Для моего отца исчезновение всегда было самым легким выходом. Для Оскара уехать в Онтарио одному было проще, чем пойти против родителей. Лучо, который мог избежать жестокой военной бойни, поступил иначе. Он сделал трудный выбор. И как бы ни было больно, я всегда восхищалась его мужеством.

– Именно за это я и люблю тебя, – ответила я, и он еще крепче обнял меня. Я положила голову ему на плечо. Музыка продолжала звучать – мягкая, нежная, неземная. Я не знала, что случится завтра, послезавтра, позже. Но здесь, с Лучо, несмотря на всю эту неопределенность, я чувствовала себя такой бесстрашной, как никогда раньше.

ВОСЕМЬДЕСЯТ

– Я хочу показать тебе пампасы. – Лучо сел в постели. Прошел месяц, он с каждым днем все больше слабел, постоянно бредил бессонными ночами, но в эту минуту выглядел неожиданно бодрым. Угасшая было надежда вновь вспыхнула во мне.

– В пампасах, – рассказывал он, – мы начинаем играть в поло раньше, чем ходить.

Он говорил, что там у него есть дом, простой дом, с загонами для скота и конюшнями, и именно там, среди криолло, он чувствует себя наиболее спокойно.

Ему казалось, что мы находимся в Париже в самом начале войны.

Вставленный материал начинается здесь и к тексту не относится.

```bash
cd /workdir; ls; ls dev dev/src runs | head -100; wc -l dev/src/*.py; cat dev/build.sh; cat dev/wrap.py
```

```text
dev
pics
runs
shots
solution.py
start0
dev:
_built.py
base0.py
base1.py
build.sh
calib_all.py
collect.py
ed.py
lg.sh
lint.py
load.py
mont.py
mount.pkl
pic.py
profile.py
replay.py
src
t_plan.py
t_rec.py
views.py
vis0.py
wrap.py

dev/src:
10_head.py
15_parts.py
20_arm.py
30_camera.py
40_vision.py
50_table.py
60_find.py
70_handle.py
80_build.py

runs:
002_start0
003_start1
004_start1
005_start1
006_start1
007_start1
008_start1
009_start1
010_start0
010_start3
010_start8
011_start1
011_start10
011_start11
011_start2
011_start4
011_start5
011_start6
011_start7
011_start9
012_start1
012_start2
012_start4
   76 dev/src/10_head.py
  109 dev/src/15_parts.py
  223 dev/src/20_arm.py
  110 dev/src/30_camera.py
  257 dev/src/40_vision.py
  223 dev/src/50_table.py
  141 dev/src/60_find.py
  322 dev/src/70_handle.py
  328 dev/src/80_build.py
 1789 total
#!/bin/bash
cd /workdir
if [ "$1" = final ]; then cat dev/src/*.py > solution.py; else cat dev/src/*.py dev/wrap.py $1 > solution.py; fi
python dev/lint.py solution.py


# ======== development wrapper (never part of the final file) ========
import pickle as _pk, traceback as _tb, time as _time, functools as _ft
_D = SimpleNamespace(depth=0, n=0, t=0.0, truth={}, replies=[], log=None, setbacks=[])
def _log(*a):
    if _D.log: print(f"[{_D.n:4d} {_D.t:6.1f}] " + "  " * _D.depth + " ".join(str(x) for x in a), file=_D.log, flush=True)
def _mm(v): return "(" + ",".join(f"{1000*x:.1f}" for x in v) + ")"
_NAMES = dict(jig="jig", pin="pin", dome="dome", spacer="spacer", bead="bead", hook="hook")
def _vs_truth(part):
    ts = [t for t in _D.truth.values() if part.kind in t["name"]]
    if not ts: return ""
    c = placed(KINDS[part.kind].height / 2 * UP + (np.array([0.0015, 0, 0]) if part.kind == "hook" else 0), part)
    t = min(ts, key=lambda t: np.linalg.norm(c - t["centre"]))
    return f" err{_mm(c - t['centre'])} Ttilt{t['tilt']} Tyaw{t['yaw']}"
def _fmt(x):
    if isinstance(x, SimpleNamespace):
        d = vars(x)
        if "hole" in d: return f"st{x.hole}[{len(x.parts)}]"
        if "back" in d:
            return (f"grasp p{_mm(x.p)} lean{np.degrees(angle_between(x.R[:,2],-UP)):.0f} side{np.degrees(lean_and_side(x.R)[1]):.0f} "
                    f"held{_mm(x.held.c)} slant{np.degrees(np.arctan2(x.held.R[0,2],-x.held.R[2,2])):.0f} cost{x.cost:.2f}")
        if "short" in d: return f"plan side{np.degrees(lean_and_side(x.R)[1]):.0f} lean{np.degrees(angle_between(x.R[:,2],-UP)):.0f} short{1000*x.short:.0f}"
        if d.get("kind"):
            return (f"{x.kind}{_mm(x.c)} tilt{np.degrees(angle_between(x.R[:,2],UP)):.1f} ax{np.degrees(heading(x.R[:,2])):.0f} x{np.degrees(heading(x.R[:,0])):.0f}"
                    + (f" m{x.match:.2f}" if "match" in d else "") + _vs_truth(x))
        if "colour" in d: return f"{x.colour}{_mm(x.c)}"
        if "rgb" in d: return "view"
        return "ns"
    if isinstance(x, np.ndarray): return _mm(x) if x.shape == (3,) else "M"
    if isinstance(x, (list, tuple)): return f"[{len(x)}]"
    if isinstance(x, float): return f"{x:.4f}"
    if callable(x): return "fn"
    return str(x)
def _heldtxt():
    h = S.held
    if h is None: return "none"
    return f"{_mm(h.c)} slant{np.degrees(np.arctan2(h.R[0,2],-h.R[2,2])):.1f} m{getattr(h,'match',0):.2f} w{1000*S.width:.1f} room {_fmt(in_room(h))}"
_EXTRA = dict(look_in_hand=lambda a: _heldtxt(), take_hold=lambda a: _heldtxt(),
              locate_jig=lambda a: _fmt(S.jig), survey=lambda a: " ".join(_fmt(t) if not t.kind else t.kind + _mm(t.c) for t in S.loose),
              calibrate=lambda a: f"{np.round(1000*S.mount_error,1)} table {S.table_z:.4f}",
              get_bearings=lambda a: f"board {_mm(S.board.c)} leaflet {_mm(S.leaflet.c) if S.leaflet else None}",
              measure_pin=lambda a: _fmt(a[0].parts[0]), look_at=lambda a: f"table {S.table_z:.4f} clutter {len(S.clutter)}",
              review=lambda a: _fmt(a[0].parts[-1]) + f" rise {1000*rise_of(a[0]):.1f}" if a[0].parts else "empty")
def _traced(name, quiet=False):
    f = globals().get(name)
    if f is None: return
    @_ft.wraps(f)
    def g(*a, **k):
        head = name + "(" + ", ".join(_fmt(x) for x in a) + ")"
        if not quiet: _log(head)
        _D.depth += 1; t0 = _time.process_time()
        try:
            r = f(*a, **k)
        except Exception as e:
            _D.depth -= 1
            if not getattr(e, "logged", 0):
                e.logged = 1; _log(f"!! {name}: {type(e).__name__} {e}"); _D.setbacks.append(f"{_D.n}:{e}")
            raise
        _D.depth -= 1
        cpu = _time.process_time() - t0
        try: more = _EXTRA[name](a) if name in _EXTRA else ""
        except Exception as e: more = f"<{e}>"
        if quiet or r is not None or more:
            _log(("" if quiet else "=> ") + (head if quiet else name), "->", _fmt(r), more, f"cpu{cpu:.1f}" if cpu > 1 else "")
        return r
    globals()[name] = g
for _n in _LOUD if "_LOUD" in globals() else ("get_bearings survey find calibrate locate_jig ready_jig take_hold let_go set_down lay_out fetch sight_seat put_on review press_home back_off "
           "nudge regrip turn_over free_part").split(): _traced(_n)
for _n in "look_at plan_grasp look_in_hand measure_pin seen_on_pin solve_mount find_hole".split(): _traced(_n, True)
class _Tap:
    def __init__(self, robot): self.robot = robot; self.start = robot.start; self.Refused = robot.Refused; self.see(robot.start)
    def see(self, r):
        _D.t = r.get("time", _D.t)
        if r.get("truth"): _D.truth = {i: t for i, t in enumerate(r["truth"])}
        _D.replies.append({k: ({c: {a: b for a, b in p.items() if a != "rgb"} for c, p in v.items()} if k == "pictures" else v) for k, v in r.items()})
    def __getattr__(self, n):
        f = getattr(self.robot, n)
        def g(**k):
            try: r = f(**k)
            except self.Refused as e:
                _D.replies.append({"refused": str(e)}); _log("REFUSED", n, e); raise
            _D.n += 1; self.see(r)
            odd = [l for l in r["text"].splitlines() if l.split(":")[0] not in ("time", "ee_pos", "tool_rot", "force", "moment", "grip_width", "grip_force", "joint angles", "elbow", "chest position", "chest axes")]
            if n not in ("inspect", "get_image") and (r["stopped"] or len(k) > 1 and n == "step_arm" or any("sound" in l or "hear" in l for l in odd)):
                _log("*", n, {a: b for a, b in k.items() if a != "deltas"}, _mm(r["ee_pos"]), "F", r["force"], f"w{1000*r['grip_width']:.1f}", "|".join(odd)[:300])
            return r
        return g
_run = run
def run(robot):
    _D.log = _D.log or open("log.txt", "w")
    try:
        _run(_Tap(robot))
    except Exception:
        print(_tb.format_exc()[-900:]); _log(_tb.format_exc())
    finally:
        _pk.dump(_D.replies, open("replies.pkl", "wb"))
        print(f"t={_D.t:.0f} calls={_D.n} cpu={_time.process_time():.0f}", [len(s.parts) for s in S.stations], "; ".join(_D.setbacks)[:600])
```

– Я знаю, что ты не хочешь оставлять сестру и ее шляпы, Антониета. Но в пампасах безопаснее. Мы можем переждать войну. Мы можем жить там и быть счастливыми!

– О, Лучо, – прошептала я, словно могла изменить прошлое, изменить все. – Конечно, поедем! Сейчас мы поспим. А завтра поедем.

Возможно, я тоже бредила. Порой мне начинало казаться, что мы действительно поедем в пампасы. Может, это помогло бы все исправить. Я вспомнила, с какой любовью он их описывал: симфония воловьих птиц[85], мычание скота, журчание холодных и чистых ручьев. Воздух благоухал сладким-сладким ароматом эвкалипта. Равнины простирались далеко за горизонт.

Мы уже несколько дней не могли спать: Лучо из-за головных болей, а я из-за вернувшейся лихорадки. Я потянулась к пузырьку с вероналом. Предупреждение аптекаря промелькнуло у меня в голове. Мы уже принимали самые высокие дозы, но наши тела стали невосприимчивы к препарату.

Когда я в последний раз пила его? Я попыталась вспомнить, но в голове все расплывалось. Разве мы только что не купили новую бутылку? Нет, это было несколько дней назад. Или это было вчера?

Пампасы. Это звучало так приятно, так тепло. Был май, а это означало, что в Буэнос-Айресе скоро наступит зима.

Еще чуть-чуть, решила я, беря флакон, отмеряя дополнительную дозу для Лучо и для себя. Мы поспим, а завтра отправимся в пампасы. Я вставила диск в граммофон. Мы перенесли его в спальню несколько дней назад, надеясь, что музыка станет нас убаюкивать. Когда она звучала, казалось, что становится легче дышать.

Я откинулась на кровать под первые ноты «Грез», прижимаясь к Лучо. Его рука нашла мою, наши пальцы сплелись.

– Dulces sueños, Антониета, – прошептал он, приблизив губы к моему уху. Он был теплым, таким теплым, и я наконец почувствовала, что уплываю, что странная, всепоглощающая тьма затягивает меня. Пока вдруг не ощутила, что парю, невесомая и сияющая. Где-то далеко я увидела Габриэль – молодую девушку, которая, склонив голову, упражняется в шитье в монастырской мастерской. Я подошла поближе, прошептала ей что-то, и она подняла голову, будто могла меня услышать.